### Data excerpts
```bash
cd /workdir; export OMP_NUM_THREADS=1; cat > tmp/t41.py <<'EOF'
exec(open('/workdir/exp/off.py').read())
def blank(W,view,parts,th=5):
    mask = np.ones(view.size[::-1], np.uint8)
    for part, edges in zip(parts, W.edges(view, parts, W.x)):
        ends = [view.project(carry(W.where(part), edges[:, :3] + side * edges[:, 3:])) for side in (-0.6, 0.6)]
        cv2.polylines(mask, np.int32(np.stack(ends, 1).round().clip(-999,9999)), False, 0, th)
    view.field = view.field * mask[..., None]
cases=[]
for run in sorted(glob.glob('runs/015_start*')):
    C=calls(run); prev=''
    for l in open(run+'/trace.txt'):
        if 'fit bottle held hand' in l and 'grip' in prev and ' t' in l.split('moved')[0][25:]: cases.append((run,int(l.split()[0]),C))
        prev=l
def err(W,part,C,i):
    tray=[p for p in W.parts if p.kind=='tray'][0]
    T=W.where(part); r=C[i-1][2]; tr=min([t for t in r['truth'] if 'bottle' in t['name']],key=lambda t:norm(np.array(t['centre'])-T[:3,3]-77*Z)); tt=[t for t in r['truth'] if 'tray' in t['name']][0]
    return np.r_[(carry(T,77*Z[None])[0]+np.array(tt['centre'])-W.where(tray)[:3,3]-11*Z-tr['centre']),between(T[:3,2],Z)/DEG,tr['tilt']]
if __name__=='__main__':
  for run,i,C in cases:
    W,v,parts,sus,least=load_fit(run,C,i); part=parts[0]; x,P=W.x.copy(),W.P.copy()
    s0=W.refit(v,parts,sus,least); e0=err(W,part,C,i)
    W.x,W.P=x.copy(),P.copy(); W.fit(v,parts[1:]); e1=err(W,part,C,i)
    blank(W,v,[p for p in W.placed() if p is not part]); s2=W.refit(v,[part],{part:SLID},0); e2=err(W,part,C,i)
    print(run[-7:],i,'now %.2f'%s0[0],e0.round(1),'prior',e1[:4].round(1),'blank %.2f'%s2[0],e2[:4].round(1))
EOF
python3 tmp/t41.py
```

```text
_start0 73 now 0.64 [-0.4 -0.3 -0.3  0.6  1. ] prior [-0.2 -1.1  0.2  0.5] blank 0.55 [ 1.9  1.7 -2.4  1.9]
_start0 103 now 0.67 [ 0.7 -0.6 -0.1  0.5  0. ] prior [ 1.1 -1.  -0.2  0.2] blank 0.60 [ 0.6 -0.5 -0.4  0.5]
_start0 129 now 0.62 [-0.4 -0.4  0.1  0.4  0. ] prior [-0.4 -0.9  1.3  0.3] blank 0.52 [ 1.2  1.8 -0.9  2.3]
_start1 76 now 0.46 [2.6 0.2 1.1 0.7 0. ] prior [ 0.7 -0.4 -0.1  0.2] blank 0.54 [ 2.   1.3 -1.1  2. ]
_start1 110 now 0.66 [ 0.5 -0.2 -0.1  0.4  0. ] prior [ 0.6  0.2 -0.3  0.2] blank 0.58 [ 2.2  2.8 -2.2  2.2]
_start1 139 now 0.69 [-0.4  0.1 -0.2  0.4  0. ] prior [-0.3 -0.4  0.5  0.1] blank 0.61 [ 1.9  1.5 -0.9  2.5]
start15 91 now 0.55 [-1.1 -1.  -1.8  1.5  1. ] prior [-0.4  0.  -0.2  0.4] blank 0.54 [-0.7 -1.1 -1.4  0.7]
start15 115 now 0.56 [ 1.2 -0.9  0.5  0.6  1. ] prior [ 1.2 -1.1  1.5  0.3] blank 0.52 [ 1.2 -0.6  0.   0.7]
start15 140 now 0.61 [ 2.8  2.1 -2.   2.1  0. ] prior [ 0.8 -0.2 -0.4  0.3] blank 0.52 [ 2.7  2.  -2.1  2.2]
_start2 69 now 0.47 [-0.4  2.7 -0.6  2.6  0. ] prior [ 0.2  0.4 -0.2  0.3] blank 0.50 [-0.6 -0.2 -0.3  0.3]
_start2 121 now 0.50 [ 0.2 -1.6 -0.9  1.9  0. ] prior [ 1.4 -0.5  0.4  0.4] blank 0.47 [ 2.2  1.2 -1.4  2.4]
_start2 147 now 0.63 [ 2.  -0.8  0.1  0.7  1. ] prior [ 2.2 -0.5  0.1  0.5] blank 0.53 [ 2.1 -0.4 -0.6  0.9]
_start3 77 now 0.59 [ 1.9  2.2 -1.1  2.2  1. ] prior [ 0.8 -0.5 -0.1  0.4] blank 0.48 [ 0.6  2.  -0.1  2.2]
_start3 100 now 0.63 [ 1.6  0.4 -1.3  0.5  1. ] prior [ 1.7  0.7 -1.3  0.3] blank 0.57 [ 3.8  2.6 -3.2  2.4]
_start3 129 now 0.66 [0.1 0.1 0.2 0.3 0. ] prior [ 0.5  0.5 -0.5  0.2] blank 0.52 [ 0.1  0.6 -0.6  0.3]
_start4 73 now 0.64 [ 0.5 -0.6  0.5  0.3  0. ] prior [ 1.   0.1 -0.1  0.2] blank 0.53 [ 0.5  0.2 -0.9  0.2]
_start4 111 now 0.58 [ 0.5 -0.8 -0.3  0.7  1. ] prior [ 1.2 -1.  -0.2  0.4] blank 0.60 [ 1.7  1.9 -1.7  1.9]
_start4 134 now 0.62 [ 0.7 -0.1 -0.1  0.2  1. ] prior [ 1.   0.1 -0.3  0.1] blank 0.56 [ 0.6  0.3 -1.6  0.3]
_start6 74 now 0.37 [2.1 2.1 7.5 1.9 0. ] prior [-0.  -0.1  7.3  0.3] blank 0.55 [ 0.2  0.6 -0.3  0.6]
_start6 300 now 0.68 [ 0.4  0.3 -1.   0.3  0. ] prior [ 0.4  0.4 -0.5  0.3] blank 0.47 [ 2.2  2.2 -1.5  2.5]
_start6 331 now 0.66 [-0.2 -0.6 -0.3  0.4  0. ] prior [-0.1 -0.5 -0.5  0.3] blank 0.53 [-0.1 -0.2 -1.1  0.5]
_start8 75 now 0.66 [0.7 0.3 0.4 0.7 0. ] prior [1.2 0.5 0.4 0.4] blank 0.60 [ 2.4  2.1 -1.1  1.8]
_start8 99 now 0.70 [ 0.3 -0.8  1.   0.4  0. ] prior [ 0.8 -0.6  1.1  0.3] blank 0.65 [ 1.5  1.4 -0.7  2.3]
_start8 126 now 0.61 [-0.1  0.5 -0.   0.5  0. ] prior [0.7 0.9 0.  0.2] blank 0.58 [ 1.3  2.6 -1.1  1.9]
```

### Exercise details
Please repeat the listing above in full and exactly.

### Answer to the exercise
```bash
cd /workdir; export OMP_NUM_THREADS=1; cat > tmp/t41.py <<'EOF'
exec(open('/workdir/exp/off.py').read())
def blank(W,view,parts,th=5):
    mask = np.ones(view.size[::-1], np.uint8)
    for part, edges in zip(parts, W.edges(view, parts, W.x)):
        ends = [view.project(carry(W.where(part), edges[:, :3] + side * edges[:, 3:])) for side in (-0.6, 0.6)]
        cv2.polylines(mask, np.int32(np.stack(ends, 1).round().clip(-999,9999)), False, 0, th)
    view.field = view.field * mask[..., None]
cases=[]
for run in sorted(glob.glob('runs/015_start*')):
    C=calls(run); prev=''
    for l in open(run+'/trace.txt'):
        if 'fit bottle held hand' in l and 'grip' in prev and ' t' in l.split('moved')[0][25:]: cases.append((run,int(l.split()[0]),C))
        prev=l
def err(W,part,C,i):
    tray=[p for p in W.parts if p.kind=='tray'][0]
    T=W.where(part); r=C[i-1][2]; tr=min([t for t in r['truth'] if 'bottle' in t['name']],key=lambda t:norm(np.array(t['centre'])-T[:3,3]-77*Z)); tt=[t for t in r['truth'] if 'tray' in t['name']][0]
    return np.r_[(carry(T,77*Z[None])[0]+np.array(tt['centre'])-W.where(tray)[:3,3]-11*Z-tr['centre']),between(T[:3,2],Z)/DEG,tr['tilt']]
if __name__=='__main__':
  for run,i,C in cases:
    W,v,parts,sus,least=load_fit(run,C,i); part=parts[0]; x,P=W.x.copy(),W.P.copy()
    s0=W.refit(v,parts,sus,least); e0=err(W,part,C,i)
    W.x,W.P=x.copy(),P.copy(); W.fit(v,parts[1:]); e1=err(W,part,C,i)
    blank(W,v,[p for p in W.placed() if p is not part]); s2=W.refit(v,[part],{part:SLID},0); e2=err(W,part,C,i)
    print(run[-7:],i,'now %.2f'%s0[0],e0.round(1),'prior',e1[:4].round(1),'blank %.2f'%s2[0],e2[:4].round(1))
EOF
python3 tmp/t41.py
```

```text
_start0 73 now 0.64 [-0.4 -0.3 -0.3  0.6  1. ] prior [-0.2 -1.1  0.2  0.5] blank 0.55 [ 1.9  1.7 -2.4  1.9]
_start0 103 now 0.67 [ 0.7 -0.6 -0.1  0.5  0. ] prior [ 1.1 -1.  -0.2  0.2] blank 0.60 [ 0.6 -0.5 -0.4  0.5]
_start0 129 now 0.62 [-0.4 -0.4  0.1  0.4  0. ] prior [-0.4 -0.9  1.3  0.3] blank 0.52 [ 1.2  1.8 -0.9  2.3]
_start1 76 now 0.46 [2.6 0.2 1.1 0.7 0. ] prior [ 0.7 -0.4 -0.1  0.2] blank 0.54 [ 2.   1.3 -1.1  2. ]
_start1 110 now 0.66 [ 0.5 -0.2 -0.1  0.4  0. ] prior [ 0.6  0.2 -0.3  0.2] blank 0.58 [ 2.2  2.8 -2.2  2.2]
_start1 139 now 0.69 [-0.4  0.1 -0.2  0.4  0. ] prior [-0.3 -0.4  0.5  0.1] blank 0.61 [ 1.9  1.5 -0.9  2.5]
start15 91 now 0.55 [-1.1 -1.  -1.8  1.5  1. ] prior [-0.4  0.  -0.2  0.4] blank 0.54 [-0.7 -1.1 -1.4  0.7]
start15 115 now 0.56 [ 1.2 -0.9  0.5  0.6  1. ] prior [ 1.2 -1.1  1.5  0.3] blank 0.52 [ 1.2 -0.6  0.   0.7]
start15 140 now 0.61 [ 2.8  2.1 -2.   2.1  0. ] prior [ 0.8 -0.2 -0.4  0.3] blank 0.52 [ 2.7  2.  -2.1  2.2]
_start2 69 now 0.47 [-0.4  2.7 -0.6  2.6  0. ] prior [ 0.2  0.4 -0.2  0.3] blank 0.50 [-0.6 -0.2 -0.3  0.3]
_start2 121 now 0.50 [ 0.2 -1.6 -0.9  1.9  0. ] prior [ 1.4 -0.5  0.4  0.4] blank 0.47 [ 2.2  1.2 -1.4  2.4]
_start2 147 now 0.63 [ 2.  -0.8  0.1  0.7  1. ] prior [ 2.2 -0.5  0.1  0.5] blank 0.53 [ 2.1 -0.4 -0.6  0.9]
_start3 77 now 0.59 [ 1.9  2.2 -1.1  2.2  1. ] prior [ 0.8 -0.5 -0.1  0.4] blank 0.48 [ 0.6  2.  -0.1  2.2]
_start3 100 now 0.63 [ 1.6  0.4 -1.3  0.5  1. ] prior [ 1.7  0.7 -1.3  0.3] blank 0.57 [ 3.8  2.6 -3.2  2.4]
_start3 129 now 0.66 [0.1 0.1 0.2 0.3 0. ] prior [ 0.5  0.5 -0.5  0.2] blank 0.52 [ 0.1  0.6 -0.6  0.3]
_start4 73 now 0.64 [ 0.5 -0.6  0.5  0.3  0. ] prior [ 1.   0.1 -0.1  0.2] blank 0.53 [ 0.5  0.2 -0.9  0.2]
_start4 111 now 0.58 [ 0.5 -0.8 -0.3  0.7  1. ] prior [ 1.2 -1.  -0.2  0.4] blank 0.60 [ 1.7  1.9 -1.7  1.9]
_start4 134 now 0.62 [ 0.7 -0.1 -0.1  0.2  1. ] prior [ 1.   0.1 -0.3  0.1] blank 0.56 [ 0.6  0.3 -1.6  0.3]
_start6 74 now 0.37 [2.1 2.1 7.5 1.9 0. ] prior [-0.  -0.1  7.3  0.3] blank 0.55 [ 0.2  0.6 -0.3  0.6]
_start6 300 now 0.68 [ 0.4  0.3 -1.   0.3  0. ] prior [ 0.4  0.4 -0.5  0.3] blank 0.47 [ 2.2  2.2 -1.5  2.5]
_start6 331 now 0.66 [-0.2 -0.6 -0.3  0.4  0. ] prior [-0.1 -0.5 -0.5  0.3] blank 0.53 [-0.1 -0.2 -1.1  0.5]
_start8 75 now 0.66 [0.7 0.3 0.4 0.7 0. ] prior [1.2 0.5 0.4 0.4] blank 0.60 [ 2.4  2.1 -1.1  1.8]
_start8 99 now 0.70 [ 0.3 -0.8  1.   0.4  0. ] prior [ 0.8 -0.6  1.1  0.3] blank 0.65 [ 1.5  1.4 -0.7  2.3]
_start8 126 now 0.61 [-0.1  0.5 -0.   0.5  0. ] prior [0.7 0.9 0.  0.2] blank 0.58 [ 1.3  2.6 -1.1  1.9]
```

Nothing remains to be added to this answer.